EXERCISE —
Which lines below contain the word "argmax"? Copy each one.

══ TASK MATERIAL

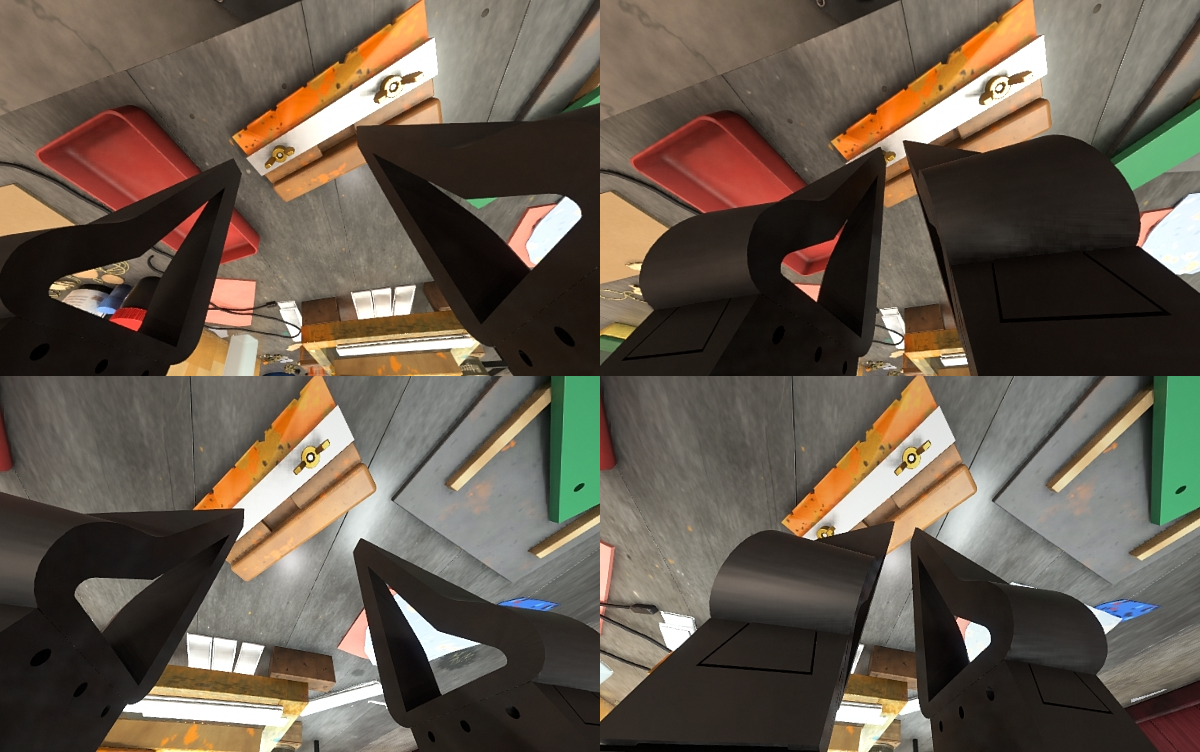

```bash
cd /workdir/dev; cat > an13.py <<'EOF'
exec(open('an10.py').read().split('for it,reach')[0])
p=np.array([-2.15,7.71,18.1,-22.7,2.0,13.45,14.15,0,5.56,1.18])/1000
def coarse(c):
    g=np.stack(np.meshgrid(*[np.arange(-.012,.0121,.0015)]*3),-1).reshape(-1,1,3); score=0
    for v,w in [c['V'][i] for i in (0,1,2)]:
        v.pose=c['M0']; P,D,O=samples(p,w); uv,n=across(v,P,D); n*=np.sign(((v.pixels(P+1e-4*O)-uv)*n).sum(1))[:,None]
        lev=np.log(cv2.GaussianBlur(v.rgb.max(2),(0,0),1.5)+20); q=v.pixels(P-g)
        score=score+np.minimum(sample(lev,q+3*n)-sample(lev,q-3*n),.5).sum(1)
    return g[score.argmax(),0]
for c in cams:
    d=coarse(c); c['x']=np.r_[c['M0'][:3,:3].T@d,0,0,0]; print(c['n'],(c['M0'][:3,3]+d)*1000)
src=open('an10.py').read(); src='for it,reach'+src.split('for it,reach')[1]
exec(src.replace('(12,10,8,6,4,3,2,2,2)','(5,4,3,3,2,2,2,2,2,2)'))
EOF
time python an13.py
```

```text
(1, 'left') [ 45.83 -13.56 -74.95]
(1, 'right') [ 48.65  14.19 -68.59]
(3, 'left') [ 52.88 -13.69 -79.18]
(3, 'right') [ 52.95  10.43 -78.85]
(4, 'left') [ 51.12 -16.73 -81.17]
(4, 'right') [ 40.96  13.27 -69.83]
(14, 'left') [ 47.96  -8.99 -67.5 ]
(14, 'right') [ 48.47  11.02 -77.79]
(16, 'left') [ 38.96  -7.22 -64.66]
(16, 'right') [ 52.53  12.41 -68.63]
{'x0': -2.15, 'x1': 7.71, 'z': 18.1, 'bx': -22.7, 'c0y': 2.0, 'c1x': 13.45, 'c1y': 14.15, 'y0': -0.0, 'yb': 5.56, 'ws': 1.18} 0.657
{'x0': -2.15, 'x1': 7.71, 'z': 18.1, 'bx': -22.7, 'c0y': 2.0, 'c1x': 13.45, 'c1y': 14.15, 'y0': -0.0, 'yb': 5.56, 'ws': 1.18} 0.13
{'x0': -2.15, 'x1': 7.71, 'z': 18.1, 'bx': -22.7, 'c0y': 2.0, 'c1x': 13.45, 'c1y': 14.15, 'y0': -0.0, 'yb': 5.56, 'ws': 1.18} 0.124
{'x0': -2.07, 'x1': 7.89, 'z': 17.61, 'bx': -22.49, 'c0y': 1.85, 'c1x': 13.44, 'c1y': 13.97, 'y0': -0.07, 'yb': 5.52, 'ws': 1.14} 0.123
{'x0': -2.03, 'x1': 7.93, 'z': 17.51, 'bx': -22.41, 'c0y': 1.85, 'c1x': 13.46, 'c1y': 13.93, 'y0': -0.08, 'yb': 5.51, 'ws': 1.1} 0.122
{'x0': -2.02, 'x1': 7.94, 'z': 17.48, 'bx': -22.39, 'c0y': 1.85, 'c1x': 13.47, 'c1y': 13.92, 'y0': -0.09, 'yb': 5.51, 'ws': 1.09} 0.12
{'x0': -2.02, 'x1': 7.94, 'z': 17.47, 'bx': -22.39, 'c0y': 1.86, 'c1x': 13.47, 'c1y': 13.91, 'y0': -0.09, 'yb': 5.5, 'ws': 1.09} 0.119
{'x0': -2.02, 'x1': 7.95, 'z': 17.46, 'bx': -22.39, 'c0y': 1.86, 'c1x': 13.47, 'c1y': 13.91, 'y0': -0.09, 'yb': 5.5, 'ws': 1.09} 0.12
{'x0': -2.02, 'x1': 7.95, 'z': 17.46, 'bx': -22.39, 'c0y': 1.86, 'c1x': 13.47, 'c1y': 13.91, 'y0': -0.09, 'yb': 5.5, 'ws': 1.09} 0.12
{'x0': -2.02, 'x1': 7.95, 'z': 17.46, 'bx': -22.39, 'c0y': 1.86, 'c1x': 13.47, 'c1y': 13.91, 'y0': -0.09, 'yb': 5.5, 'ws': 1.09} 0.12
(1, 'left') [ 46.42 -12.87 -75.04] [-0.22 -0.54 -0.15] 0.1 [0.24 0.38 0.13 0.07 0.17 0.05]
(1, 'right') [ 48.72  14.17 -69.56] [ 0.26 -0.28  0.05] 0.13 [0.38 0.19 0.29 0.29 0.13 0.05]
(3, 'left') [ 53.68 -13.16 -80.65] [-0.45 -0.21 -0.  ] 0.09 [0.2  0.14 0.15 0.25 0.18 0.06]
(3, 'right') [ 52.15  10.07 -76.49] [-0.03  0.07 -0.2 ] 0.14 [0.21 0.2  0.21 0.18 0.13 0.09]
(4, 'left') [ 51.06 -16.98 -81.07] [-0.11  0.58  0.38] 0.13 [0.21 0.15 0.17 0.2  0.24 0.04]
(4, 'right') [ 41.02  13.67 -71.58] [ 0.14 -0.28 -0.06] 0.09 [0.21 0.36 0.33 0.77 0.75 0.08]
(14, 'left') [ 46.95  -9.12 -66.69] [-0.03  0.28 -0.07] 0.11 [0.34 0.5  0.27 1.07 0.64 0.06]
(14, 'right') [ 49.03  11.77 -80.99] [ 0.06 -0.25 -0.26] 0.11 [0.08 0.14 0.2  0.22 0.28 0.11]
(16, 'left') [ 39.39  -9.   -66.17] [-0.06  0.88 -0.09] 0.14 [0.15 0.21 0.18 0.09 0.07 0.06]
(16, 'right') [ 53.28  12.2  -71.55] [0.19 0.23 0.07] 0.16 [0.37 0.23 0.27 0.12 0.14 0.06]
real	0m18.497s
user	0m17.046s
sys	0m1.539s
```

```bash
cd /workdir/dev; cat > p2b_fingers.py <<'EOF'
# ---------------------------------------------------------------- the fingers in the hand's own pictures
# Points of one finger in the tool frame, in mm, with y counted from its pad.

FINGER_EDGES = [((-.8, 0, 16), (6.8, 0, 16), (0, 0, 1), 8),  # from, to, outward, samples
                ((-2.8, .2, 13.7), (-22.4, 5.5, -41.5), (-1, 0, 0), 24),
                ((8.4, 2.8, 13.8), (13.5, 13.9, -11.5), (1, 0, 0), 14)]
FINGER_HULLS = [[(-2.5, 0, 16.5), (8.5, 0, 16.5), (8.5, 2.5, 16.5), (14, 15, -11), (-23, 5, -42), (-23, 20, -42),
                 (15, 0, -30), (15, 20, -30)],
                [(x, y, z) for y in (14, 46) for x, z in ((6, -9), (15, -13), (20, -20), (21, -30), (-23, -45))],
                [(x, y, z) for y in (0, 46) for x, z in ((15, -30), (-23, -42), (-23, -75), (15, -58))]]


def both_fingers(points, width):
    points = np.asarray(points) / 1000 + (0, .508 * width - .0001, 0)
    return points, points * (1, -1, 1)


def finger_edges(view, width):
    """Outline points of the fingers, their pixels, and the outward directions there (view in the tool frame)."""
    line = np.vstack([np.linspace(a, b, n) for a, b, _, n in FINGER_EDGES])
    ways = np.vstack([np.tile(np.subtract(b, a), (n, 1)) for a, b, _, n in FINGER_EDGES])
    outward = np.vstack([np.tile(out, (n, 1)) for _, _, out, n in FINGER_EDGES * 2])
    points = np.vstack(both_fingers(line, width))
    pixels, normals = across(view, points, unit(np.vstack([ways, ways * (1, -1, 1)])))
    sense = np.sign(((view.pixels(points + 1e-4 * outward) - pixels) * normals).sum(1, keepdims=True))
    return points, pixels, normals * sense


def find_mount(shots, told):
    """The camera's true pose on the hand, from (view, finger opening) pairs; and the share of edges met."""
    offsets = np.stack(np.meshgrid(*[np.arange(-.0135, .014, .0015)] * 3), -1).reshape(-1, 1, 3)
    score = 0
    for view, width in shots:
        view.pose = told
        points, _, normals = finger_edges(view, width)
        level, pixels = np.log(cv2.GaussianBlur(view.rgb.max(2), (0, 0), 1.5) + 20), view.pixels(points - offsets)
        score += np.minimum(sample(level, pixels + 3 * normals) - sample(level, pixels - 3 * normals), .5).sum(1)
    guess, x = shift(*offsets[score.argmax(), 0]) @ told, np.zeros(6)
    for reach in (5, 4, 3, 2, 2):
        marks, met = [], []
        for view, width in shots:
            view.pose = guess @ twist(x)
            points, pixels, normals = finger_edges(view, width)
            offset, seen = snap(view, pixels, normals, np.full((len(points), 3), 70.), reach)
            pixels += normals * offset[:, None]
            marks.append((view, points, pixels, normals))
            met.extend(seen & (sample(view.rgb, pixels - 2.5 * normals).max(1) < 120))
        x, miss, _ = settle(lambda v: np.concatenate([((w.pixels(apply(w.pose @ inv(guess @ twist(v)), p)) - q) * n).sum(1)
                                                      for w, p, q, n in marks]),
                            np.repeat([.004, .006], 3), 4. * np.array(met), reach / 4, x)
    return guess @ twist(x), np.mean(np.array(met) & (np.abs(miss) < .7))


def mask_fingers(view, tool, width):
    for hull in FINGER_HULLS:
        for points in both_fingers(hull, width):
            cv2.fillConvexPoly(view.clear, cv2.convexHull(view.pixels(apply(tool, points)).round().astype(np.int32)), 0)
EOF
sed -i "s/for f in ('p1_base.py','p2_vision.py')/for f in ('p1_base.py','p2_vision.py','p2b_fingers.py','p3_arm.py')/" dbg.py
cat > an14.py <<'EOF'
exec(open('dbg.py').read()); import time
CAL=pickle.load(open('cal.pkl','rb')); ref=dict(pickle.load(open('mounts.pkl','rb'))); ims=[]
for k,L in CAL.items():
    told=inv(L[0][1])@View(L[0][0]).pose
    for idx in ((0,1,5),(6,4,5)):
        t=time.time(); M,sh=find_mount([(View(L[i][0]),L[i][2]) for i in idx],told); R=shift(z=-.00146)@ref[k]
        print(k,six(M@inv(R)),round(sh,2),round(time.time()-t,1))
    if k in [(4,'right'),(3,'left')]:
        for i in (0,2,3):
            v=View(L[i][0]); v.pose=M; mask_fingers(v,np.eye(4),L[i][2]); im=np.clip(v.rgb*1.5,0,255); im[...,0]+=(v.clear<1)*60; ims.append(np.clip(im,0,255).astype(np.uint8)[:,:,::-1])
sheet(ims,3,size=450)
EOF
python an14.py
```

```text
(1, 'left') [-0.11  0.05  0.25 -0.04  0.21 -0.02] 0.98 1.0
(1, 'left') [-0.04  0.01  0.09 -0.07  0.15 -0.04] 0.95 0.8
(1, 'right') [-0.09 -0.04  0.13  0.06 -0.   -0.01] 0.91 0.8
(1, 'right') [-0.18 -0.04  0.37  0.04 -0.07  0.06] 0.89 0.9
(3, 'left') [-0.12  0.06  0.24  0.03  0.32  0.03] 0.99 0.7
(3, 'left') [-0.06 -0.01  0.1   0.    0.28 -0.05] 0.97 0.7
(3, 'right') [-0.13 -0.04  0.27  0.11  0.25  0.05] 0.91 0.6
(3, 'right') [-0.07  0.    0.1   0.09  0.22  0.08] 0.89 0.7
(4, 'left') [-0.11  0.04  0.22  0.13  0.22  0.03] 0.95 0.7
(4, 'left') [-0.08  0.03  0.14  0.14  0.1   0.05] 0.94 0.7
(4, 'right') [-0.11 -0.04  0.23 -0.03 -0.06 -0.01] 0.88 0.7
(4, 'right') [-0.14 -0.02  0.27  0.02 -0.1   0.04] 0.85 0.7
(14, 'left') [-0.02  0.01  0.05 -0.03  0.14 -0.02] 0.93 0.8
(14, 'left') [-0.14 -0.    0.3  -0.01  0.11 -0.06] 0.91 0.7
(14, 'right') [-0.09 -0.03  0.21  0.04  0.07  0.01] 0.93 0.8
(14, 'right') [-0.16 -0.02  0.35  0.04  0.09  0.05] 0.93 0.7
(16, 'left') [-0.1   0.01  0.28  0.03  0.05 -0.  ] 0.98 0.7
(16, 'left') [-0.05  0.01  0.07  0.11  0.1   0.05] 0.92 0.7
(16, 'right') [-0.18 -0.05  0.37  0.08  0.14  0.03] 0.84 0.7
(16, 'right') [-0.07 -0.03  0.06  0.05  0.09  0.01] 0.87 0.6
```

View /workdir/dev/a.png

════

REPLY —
    return g[score.argmax(),0]
    guess, x = shift(*offsets[score.argmax(), 0]) @ told, np.zeros(6)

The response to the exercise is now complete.